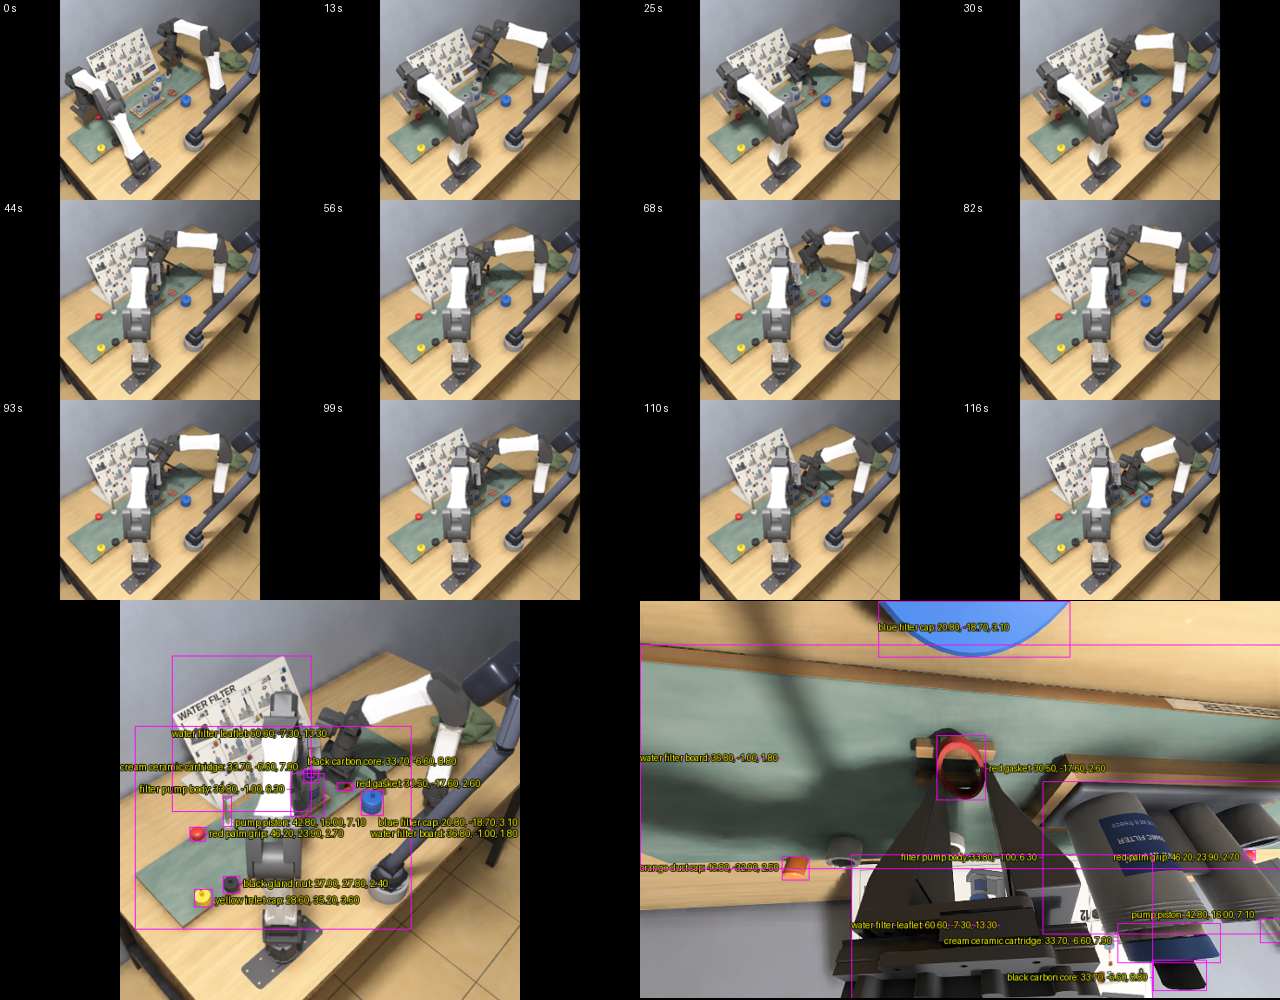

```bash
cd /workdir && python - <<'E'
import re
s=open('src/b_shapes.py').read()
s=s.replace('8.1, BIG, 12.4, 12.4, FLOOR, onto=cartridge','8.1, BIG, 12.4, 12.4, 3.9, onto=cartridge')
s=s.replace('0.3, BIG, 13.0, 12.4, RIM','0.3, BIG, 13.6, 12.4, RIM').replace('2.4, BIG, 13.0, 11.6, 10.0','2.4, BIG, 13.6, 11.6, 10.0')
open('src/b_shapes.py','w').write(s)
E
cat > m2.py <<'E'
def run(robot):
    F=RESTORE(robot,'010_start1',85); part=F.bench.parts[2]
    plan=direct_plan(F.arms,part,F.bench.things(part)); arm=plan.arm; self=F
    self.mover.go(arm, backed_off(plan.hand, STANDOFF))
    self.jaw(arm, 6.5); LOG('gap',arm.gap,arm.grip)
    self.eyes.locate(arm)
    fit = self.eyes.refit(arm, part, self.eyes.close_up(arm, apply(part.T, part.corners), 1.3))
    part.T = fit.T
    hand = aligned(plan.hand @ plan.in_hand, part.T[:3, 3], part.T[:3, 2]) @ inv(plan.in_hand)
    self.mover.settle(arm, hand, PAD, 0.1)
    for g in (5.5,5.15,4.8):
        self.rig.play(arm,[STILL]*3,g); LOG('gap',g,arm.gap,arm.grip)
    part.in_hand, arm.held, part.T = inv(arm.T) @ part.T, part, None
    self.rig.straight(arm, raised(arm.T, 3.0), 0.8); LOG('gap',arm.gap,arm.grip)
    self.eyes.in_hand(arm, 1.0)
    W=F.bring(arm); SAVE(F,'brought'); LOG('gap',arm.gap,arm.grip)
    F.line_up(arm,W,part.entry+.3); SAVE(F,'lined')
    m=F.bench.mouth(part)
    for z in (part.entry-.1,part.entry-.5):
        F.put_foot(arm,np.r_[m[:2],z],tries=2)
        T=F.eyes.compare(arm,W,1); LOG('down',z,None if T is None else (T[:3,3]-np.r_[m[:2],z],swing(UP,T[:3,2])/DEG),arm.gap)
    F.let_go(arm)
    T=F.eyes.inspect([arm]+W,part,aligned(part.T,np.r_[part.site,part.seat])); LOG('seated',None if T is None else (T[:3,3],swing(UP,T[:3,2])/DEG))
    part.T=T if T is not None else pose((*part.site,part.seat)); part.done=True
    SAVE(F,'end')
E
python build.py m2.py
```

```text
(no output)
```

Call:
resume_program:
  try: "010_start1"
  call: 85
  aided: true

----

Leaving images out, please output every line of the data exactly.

```bash
cd /workdir && python - <<'E'
import re
s=open('src/b_shapes.py').read()
s=s.replace('8.1, BIG, 12.4, 12.4, FLOOR, onto=cartridge','8.1, BIG, 12.4, 12.4, 3.9, onto=cartridge')
s=s.replace('0.3, BIG, 13.0, 12.4, RIM','0.3, BIG, 13.6, 12.4, RIM').replace('2.4, BIG, 13.0, 11.6, 10.0','2.4, BIG, 13.6, 11.6, 10.0')
open('src/b_shapes.py','w').write(s)
E
cat > m2.py <<'E'
def run(robot):
    F=RESTORE(robot,'010_start1',85); part=F.bench.parts[2]
    plan=direct_plan(F.arms,part,F.bench.things(part)); arm=plan.arm; self=F
    self.mover.go(arm, backed_off(plan.hand, STANDOFF))
    self.jaw(arm, 6.5); LOG('gap',arm.gap,arm.grip)
    self.eyes.locate(arm)
    fit = self.eyes.refit(arm, part, self.eyes.close_up(arm, apply(part.T, part.corners), 1.3))
    part.T = fit.T
    hand = aligned(plan.hand @ plan.in_hand, part.T[:3, 3], part.T[:3, 2]) @ inv(plan.in_hand)
    self.mover.settle(arm, hand, PAD, 0.1)
    for g in (5.5,5.15,4.8):
        self.rig.play(arm,[STILL]*3,g); LOG('gap',g,arm.gap,arm.grip)
    part.in_hand, arm.held, part.T = inv(arm.T) @ part.T, part, None
    self.rig.straight(arm, raised(arm.T, 3.0), 0.8); LOG('gap',arm.gap,arm.grip)
    self.eyes.in_hand(arm, 1.0)
    W=F.bring(arm); SAVE(F,'brought'); LOG('gap',arm.gap,arm.grip)
    F.line_up(arm,W,part.entry+.3); SAVE(F,'lined')
    m=F.bench.mouth(part)
    for z in (part.entry-.1,part.entry-.5):
        F.put_foot(arm,np.r_[m[:2],z],tries=2)
        T=F.eyes.compare(arm,W,1); LOG('down',z,None if T is None else (T[:3,3]-np.r_[m[:2],z],swing(UP,T[:3,2])/DEG),arm.gap)
    F.let_go(arm)
    T=F.eyes.inspect([arm]+W,part,aligned(part.T,np.r_[part.site,part.seat])); LOG('seated',None if T is None else (T[:3,3],swing(UP,T[:3,2])/DEG))
    part.T=T if T is not None else pose((*part.site,part.seat)); part.done=True
    SAVE(F,'end')
E
python build.py m2.py
```

```text
(no output)
```

Call:
resume_program:
  try: "010_start1"
  call: 85
  aided: true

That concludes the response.